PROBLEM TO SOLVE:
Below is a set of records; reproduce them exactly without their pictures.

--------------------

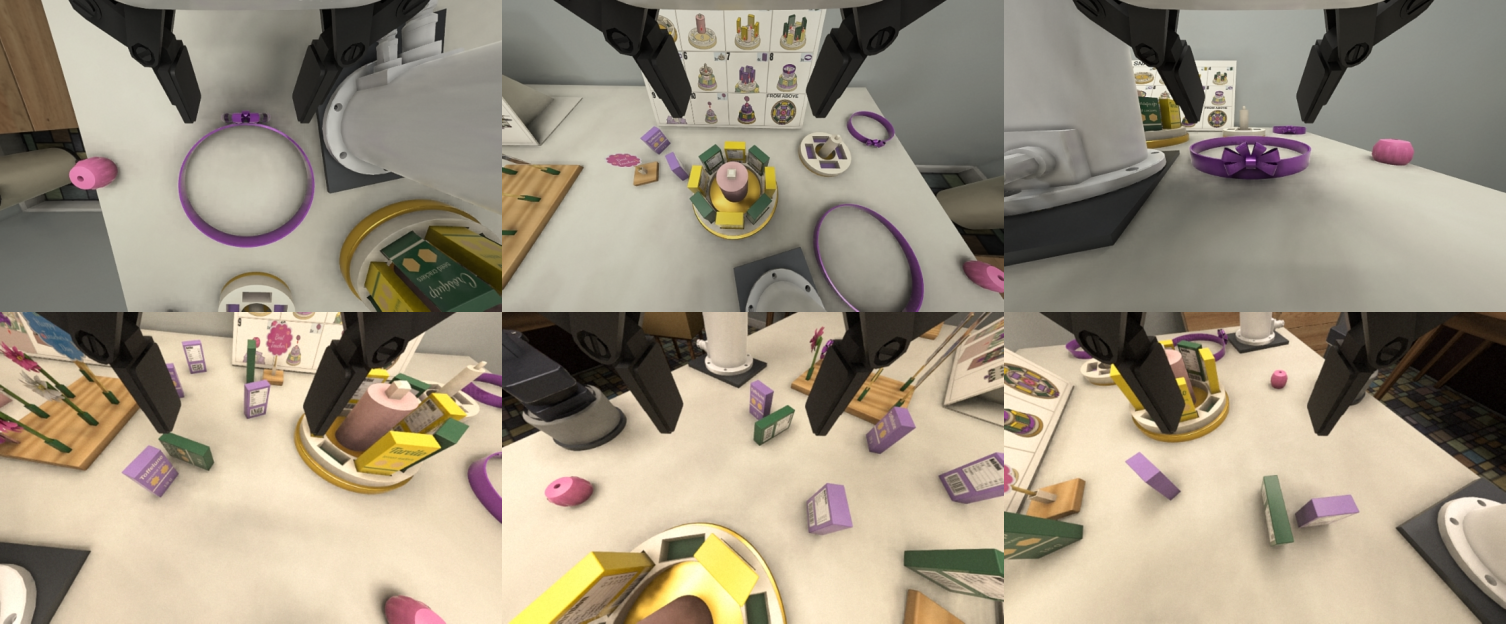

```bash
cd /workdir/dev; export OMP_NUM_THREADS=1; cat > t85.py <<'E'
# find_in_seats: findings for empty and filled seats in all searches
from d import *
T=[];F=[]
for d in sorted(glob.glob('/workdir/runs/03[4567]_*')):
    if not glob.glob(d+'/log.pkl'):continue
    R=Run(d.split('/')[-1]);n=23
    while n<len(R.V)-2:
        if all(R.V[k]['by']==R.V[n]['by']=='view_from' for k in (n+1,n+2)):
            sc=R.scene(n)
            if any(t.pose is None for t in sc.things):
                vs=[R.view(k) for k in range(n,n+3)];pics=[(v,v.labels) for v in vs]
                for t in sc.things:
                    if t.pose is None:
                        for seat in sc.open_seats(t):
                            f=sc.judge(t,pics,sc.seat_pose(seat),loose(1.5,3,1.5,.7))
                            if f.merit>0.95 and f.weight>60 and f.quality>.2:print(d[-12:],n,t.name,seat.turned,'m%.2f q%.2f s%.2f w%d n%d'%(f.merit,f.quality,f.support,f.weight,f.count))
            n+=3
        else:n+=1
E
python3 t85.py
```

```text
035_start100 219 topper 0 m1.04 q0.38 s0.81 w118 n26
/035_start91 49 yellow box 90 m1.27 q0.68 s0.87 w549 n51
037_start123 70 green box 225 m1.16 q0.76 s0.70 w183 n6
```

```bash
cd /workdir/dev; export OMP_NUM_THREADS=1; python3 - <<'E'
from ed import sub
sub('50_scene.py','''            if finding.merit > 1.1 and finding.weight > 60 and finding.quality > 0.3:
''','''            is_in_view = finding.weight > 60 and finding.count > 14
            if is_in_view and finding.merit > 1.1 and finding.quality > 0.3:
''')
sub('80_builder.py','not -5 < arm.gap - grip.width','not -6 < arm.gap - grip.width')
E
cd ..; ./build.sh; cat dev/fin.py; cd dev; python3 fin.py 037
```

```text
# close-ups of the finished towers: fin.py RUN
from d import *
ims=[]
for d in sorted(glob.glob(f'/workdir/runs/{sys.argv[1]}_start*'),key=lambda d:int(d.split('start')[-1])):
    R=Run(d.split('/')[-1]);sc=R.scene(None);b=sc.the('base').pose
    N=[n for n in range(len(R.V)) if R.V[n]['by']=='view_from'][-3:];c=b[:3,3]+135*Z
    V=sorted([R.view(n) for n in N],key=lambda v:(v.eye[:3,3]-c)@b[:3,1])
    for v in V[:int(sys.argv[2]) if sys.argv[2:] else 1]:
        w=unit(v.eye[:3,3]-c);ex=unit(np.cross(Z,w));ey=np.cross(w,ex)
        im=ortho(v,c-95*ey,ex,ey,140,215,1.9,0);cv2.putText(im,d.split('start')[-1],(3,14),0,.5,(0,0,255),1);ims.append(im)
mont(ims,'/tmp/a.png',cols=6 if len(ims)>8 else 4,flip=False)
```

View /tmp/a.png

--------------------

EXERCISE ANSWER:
```bash
cd /workdir/dev; export OMP_NUM_THREADS=1; cat > t85.py <<'E'
# find_in_seats: findings for empty and filled seats in all searches
from d import *
T=[];F=[]
for d in sorted(glob.glob('/workdir/runs/03[4567]_*')):
    if not glob.glob(d+'/log.pkl'):continue
    R=Run(d.split('/')[-1]);n=23
    while n<len(R.V)-2:
        if all(R.V[k]['by']==R.V[n]['by']=='view_from' for k in (n+1,n+2)):
            sc=R.scene(n)
            if any(t.pose is None for t in sc.things):
                vs=[R.view(k) for k in range(n,n+3)];pics=[(v,v.labels) for v in vs]
                for t in sc.things:
                    if t.pose is None:
                        for seat in sc.open_seats(t):
                            f=sc.judge(t,pics,sc.seat_pose(seat),loose(1.5,3,1.5,.7))
                            if f.merit>0.95 and f.weight>60 and f.quality>.2:print(d[-12:],n,t.name,seat.turned,'m%.2f q%.2f s%.2f w%d n%d'%(f.merit,f.quality,f.support,f.weight,f.count))
            n+=3
        else:n+=1
E
python3 t85.py
```

```text
035_start100 219 topper 0 m1.04 q0.38 s0.81 w118 n26
/035_start91 49 yellow box 90 m1.27 q0.68 s0.87 w549 n51
037_start123 70 green box 225 m1.16 q0.76 s0.70 w183 n6
```

```bash
cd /workdir/dev; export OMP_NUM_THREADS=1; python3 - <<'E'
from ed import sub
sub('50_scene.py','''            if finding.merit > 1.1 and finding.weight > 60 and finding.quality > 0.3:
''','''            is_in_view = finding.weight > 60 and finding.count > 14
            if is_in_view and finding.merit > 1.1 and finding.quality > 0.3:
''')
sub('80_builder.py','not -5 < arm.gap - grip.width','not -6 < arm.gap - grip.width')
E
cd ..; ./build.sh; cat dev/fin.py; cd dev; python3 fin.py 037
```

```text
# close-ups of the finished towers: fin.py RUN
from d import *
ims=[]
for d in sorted(glob.glob(f'/workdir/runs/{sys.argv[1]}_start*'),key=lambda d:int(d.split('start')[-1])):
    R=Run(d.split('/')[-1]);sc=R.scene(None);b=sc.the('base').pose
    N=[n for n in range(len(R.V)) if R.V[n]['by']=='view_from'][-3:];c=b[:3,3]+135*Z
    V=sorted([R.view(n) for n in N],key=lambda v:(v.eye[:3,3]-c)@b[:3,1])
    for v in V[:int(sys.argv[2]) if sys.argv[2:] else 1]:
        w=unit(v.eye[:3,3]-c);ex=unit(np.cross(Z,w));ey=np.cross(w,ex)
        im=ortho(v,c-95*ey,ex,ey,140,215,1.9,0);cv2.putText(im,d.split('start')[-1],(3,14),0,.5,(0,0,255),1);ims.append(im)
mont(ims,'/tmp/a.png',cols=6 if len(ims)>8 else 4,flip=False)
```

View /tmp/a.png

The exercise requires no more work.